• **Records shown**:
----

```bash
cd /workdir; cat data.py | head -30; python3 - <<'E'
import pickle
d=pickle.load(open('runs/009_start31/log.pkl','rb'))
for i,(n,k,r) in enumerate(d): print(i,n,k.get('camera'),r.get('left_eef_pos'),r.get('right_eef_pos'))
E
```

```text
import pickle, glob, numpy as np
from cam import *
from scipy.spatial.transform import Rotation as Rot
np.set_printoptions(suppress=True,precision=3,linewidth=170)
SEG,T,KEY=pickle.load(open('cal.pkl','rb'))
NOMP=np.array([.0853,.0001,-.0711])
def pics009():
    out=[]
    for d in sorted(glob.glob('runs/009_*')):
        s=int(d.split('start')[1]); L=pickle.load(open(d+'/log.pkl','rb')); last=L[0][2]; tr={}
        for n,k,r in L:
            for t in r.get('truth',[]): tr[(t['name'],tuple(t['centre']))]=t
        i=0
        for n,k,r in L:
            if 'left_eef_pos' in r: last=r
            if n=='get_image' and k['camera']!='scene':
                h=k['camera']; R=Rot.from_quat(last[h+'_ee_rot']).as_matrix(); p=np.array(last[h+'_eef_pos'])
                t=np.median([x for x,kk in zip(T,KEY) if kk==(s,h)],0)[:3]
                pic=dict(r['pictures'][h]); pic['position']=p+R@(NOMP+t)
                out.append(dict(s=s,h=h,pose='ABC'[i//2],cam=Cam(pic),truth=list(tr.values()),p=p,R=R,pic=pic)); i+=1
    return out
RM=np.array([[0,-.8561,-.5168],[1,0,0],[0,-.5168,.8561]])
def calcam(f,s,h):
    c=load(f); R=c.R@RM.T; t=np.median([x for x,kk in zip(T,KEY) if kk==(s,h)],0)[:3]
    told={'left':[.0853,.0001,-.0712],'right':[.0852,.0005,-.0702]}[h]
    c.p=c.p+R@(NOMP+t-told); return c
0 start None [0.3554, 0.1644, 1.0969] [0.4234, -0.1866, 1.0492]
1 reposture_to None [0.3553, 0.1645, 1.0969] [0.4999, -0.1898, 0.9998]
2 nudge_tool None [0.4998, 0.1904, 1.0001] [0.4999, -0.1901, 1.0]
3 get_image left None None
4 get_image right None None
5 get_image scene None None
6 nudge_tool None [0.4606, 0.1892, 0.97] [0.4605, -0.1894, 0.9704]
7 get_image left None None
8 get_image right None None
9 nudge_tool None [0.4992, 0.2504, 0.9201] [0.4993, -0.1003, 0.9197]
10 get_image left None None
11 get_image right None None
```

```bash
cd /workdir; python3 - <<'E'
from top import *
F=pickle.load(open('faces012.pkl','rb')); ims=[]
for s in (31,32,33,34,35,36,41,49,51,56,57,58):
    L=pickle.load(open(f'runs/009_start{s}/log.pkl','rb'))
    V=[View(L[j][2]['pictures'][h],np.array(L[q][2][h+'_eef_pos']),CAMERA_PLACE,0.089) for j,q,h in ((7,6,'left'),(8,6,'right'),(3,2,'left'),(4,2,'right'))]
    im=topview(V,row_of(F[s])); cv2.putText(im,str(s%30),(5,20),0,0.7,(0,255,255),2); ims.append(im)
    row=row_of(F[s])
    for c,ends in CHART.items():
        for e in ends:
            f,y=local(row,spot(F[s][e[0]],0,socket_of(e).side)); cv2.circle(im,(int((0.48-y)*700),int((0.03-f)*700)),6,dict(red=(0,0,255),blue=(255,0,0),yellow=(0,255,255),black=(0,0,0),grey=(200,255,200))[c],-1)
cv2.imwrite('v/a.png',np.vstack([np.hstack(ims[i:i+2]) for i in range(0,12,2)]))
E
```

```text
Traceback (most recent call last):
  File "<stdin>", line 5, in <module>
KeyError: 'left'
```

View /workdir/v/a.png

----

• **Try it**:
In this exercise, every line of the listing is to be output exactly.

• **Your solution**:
```bash
cd /workdir; cat data.py | head -30; python3 - <<'E'
import pickle
d=pickle.load(open('runs/009_start31/log.pkl','rb'))
for i,(n,k,r) in enumerate(d): print(i,n,k.get('camera'),r.get('left_eef_pos'),r.get('right_eef_pos'))
E
```

```text
import pickle, glob, numpy as np
from cam import *
from scipy.spatial.transform import Rotation as Rot
np.set_printoptions(suppress=True,precision=3,linewidth=170)
SEG,T,KEY=pickle.load(open('cal.pkl','rb'))
NOMP=np.array([.0853,.0001,-.0711])
def pics009():
    out=[]
    for d in sorted(glob.glob('runs/009_*')):
        s=int(d.split('start')[1]); L=pickle.load(open(d+'/log.pkl','rb')); last=L[0][2]; tr={}
        for n,k,r in L:
            for t in r.get('truth',[]): tr[(t['name'],tuple(t['centre']))]=t
        i=0
        for n,k,r in L:
            if 'left_eef_pos' in r: last=r
            if n=='get_image' and k['camera']!='scene':
                h=k['camera']; R=Rot.from_quat(last[h+'_ee_rot']).as_matrix(); p=np.array(last[h+'_eef_pos'])
                t=np.median([x for x,kk in zip(T,KEY) if kk==(s,h)],0)[:3]
                pic=dict(r['pictures'][h]); pic['position']=p+R@(NOMP+t)
                out.append(dict(s=s,h=h,pose='ABC'[i//2],cam=Cam(pic),truth=list(tr.values()),p=p,R=R,pic=pic)); i+=1
    return out
RM=np.array([[0,-.8561,-.5168],[1,0,0],[0,-.5168,.8561]])
def calcam(f,s,h):
    c=load(f); R=c.R@RM.T; t=np.median([x for x,kk in zip(T,KEY) if kk==(s,h)],0)[:3]
    told={'left':[.0853,.0001,-.0712],'right':[.0852,.0005,-.0702]}[h]
    c.p=c.p+R@(NOMP+t-told); return c
0 start None [0.3554, 0.1644, 1.0969] [0.4234, -0.1866, 1.0492]
1 reposture_to None [0.3553, 0.1645, 1.0969] [0.4999, -0.1898, 0.9998]
2 nudge_tool None [0.4998, 0.1904, 1.0001] [0.4999, -0.1901, 1.0]
3 get_image left None None
4 get_image right None None
5 get_image scene None None
6 nudge_tool None [0.4606, 0.1892, 0.97] [0.4605, -0.1894, 0.9704]
7 get_image left None None
8 get_image right None None
9 nudge_tool None [0.4992, 0.2504, 0.9201] [0.4993, -0.1003, 0.9197]
10 get_image left None None
11 get_image right None None
```

```bash
cd /workdir; python3 - <<'E'
from top import *
F=pickle.load(open('faces012.pkl','rb')); ims=[]
for s in (31,32,33,34,35,36,41,49,51,56,57,58):
    L=pickle.load(open(f'runs/009_start{s}/log.pkl','rb'))
    V=[View(L[j][2]['pictures'][h],np.array(L[q][2][h+'_eef_pos']),CAMERA_PLACE,0.089) for j,q,h in ((7,6,'left'),(8,6,'right'),(3,2,'left'),(4,2,'right'))]
    im=topview(V,row_of(F[s])); cv2.putText(im,str(s%30),(5,20),0,0.7,(0,255,255),2); ims.append(im)
    row=row_of(F[s])
    for c,ends in CHART.items():
        for e in ends:
            f,y=local(row,spot(F[s][e[0]],0,socket_of(e).side)); cv2.circle(im,(int((0.48-y)*700),int((0.03-f)*700)),6,dict(red=(0,0,255),blue=(255,0,0),yellow=(0,255,255),black=(0,0,0),grey=(200,255,200))[c],-1)
cv2.imwrite('v/a.png',np.vstack([np.hstack(ims[i:i+2]) for i in range(0,12,2)]))
E
```

```text
Traceback (most recent call last):
  File "<stdin>", line 5, in <module>
KeyError: 'left'
```

View /workdir/v/a.png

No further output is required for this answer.